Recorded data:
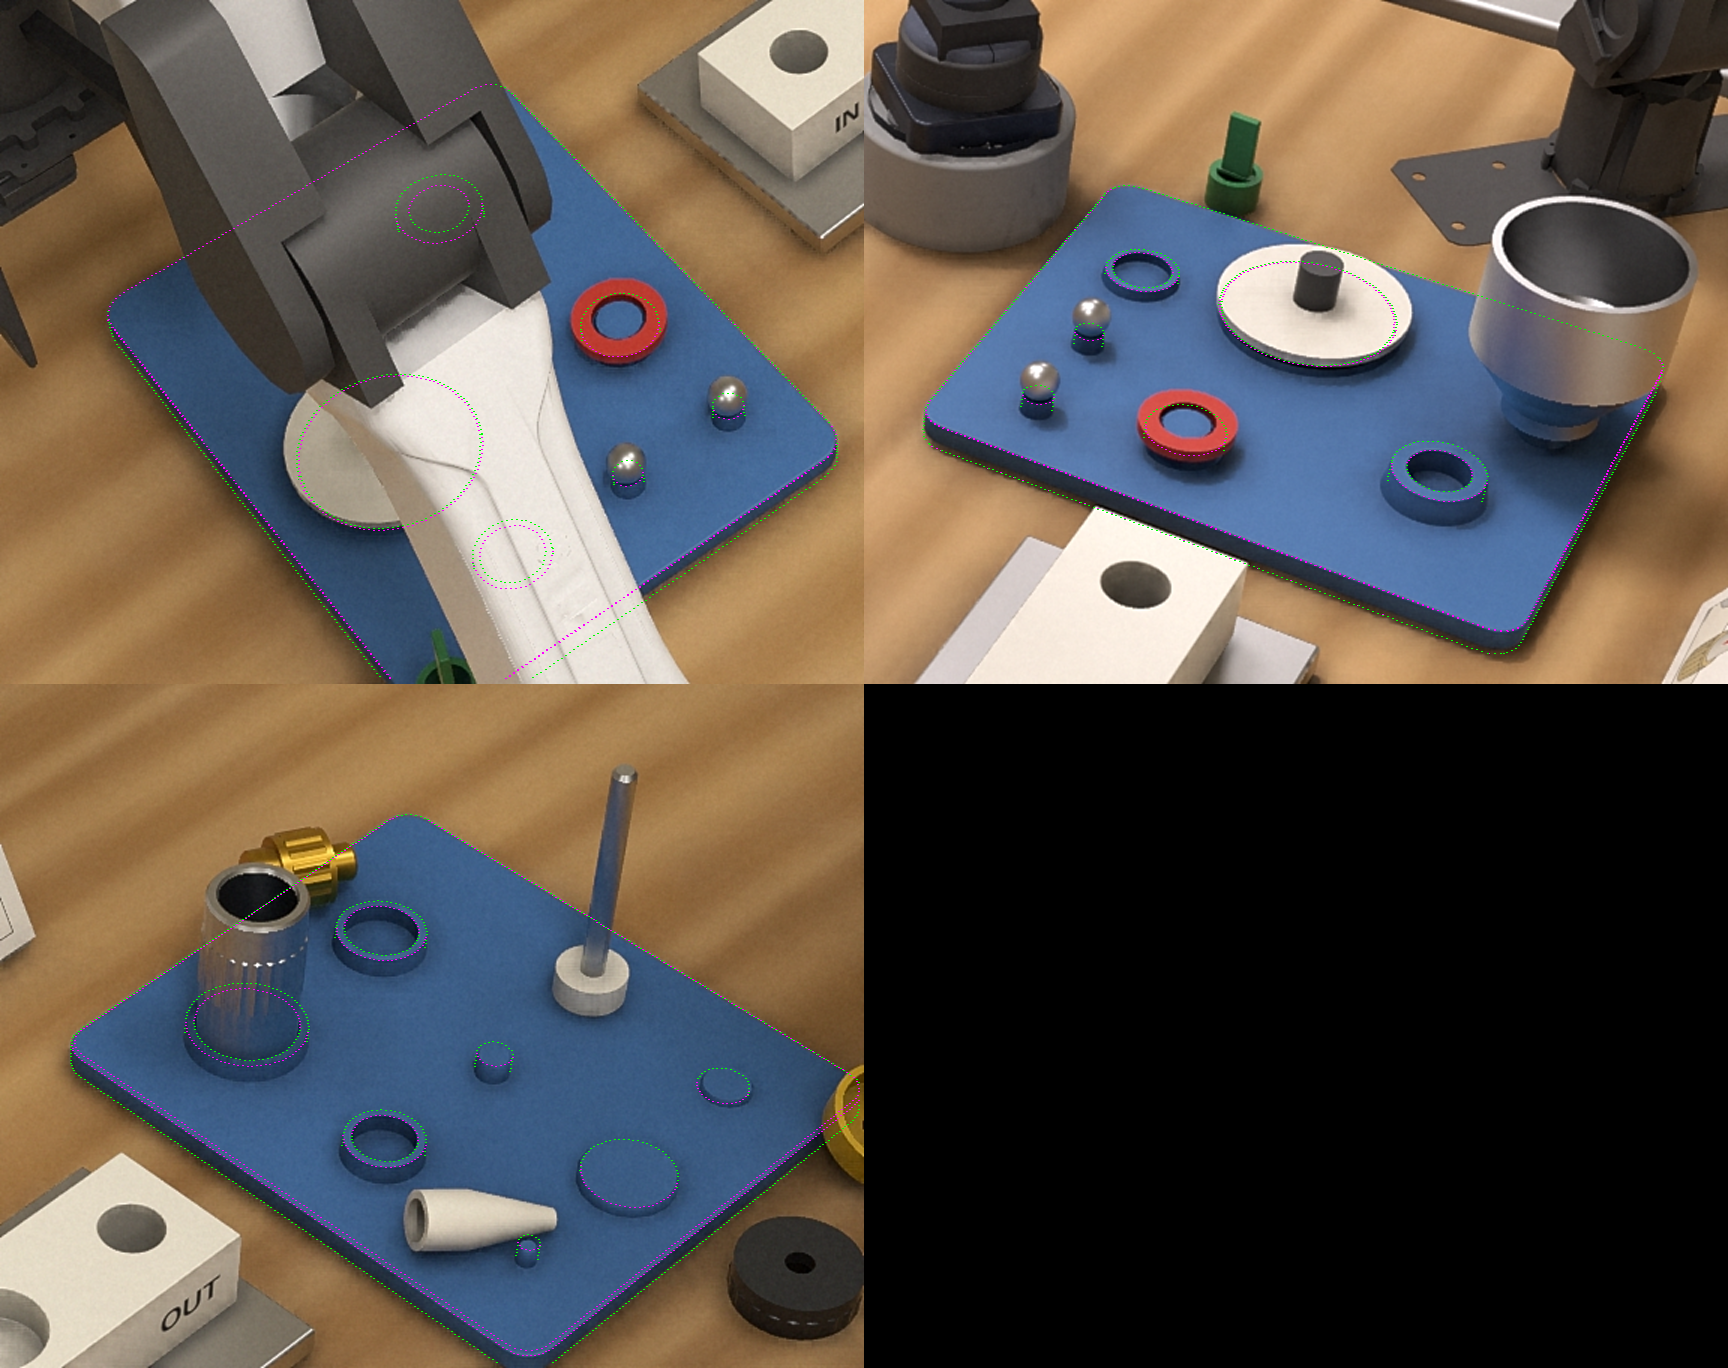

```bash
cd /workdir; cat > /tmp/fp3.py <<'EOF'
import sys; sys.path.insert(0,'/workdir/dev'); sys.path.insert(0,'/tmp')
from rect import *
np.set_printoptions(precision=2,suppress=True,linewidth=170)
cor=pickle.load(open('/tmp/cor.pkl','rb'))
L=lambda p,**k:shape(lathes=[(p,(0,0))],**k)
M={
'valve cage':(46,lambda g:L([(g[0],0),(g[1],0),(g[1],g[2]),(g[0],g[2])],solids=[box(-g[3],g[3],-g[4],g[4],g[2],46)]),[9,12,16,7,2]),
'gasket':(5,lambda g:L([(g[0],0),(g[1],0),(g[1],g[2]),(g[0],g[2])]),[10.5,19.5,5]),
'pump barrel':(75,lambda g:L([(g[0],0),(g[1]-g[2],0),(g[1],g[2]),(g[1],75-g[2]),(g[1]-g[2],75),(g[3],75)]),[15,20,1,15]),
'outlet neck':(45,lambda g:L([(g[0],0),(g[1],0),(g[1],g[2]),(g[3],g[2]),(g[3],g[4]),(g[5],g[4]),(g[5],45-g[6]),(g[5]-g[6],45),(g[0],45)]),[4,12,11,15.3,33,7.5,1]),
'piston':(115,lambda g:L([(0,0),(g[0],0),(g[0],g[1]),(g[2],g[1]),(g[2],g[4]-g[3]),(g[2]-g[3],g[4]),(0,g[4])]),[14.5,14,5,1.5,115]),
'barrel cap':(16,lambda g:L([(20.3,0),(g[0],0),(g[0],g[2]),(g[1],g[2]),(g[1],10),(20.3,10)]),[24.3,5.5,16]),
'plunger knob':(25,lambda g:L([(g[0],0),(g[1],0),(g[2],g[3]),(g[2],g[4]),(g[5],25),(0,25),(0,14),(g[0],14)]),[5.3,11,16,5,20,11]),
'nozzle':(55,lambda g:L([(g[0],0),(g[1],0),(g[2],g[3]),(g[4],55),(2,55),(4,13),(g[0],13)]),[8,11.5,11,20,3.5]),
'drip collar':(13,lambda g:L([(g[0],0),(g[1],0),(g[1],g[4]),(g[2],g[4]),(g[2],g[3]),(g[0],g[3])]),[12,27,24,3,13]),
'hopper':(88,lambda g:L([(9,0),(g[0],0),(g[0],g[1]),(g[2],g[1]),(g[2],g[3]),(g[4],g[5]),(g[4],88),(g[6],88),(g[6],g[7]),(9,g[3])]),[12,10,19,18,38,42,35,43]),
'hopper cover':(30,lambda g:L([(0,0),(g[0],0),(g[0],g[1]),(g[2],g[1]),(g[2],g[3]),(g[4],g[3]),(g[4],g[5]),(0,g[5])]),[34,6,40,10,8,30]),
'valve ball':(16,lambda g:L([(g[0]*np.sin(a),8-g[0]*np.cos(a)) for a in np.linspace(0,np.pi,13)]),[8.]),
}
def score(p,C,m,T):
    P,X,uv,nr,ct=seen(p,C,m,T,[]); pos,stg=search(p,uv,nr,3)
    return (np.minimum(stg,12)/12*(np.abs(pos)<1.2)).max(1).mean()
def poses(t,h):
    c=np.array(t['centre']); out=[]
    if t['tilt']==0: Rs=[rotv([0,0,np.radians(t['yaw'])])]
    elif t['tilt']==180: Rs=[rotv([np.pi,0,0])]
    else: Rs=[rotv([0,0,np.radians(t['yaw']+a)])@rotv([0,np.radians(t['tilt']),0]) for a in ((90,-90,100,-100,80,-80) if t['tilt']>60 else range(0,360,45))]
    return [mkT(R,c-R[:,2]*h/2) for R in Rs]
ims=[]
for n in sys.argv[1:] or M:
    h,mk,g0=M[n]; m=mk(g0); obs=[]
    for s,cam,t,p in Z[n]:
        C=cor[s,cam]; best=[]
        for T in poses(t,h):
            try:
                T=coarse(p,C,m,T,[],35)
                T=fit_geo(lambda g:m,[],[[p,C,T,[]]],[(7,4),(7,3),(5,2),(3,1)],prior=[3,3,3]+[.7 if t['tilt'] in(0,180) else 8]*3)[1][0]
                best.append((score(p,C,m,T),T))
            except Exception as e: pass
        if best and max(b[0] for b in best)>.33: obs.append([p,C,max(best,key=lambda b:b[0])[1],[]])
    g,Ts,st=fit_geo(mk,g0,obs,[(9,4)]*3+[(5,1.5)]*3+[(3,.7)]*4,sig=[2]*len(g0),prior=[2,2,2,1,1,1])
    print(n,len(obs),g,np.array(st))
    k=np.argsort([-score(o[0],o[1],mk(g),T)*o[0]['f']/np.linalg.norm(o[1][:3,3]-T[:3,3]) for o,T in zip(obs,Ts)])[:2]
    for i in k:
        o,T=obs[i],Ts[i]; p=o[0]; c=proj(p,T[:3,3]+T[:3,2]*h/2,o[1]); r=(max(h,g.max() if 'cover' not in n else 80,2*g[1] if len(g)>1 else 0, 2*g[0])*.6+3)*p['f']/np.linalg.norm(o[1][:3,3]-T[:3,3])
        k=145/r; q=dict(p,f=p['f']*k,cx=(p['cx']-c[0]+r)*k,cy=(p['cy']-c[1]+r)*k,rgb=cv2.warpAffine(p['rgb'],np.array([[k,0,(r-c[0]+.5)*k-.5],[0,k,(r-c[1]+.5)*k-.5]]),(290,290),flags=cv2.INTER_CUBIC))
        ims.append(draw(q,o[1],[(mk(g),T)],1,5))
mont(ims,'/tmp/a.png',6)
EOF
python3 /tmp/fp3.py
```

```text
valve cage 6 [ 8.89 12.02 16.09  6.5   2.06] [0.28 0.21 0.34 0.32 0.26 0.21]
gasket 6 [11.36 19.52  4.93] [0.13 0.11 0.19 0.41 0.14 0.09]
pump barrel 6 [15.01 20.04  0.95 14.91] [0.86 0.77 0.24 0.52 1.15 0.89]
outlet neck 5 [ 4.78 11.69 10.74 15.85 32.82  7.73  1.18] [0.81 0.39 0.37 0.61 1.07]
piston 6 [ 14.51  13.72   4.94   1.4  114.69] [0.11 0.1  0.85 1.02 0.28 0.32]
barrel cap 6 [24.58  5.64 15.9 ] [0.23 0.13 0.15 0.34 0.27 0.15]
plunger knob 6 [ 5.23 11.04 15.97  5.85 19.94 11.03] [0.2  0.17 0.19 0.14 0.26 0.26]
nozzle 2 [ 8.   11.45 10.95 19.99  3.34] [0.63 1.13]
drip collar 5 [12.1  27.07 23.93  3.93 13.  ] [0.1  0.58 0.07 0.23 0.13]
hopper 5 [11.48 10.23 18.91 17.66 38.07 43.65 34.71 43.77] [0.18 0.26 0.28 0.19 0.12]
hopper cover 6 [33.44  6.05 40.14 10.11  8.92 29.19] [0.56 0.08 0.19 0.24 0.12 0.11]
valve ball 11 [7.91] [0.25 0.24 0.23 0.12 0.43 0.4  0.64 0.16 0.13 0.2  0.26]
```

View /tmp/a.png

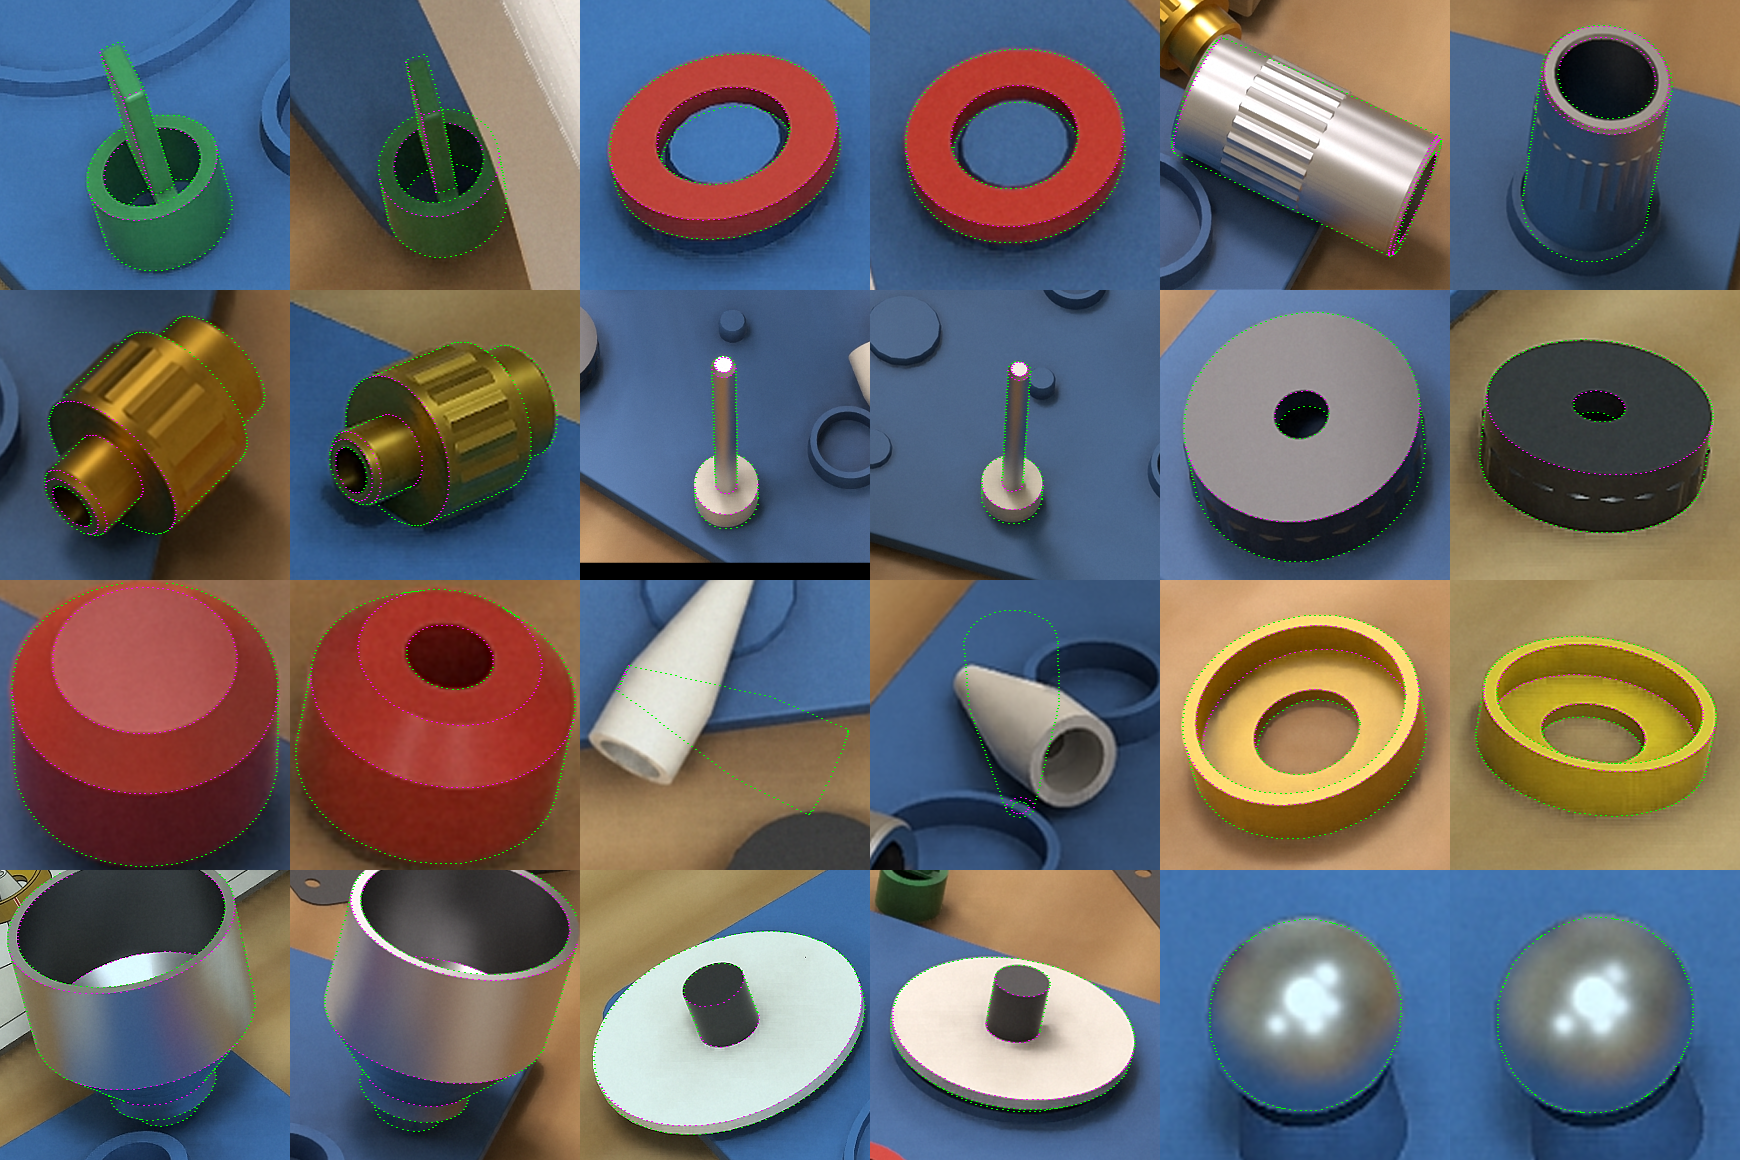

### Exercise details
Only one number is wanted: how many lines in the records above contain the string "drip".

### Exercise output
2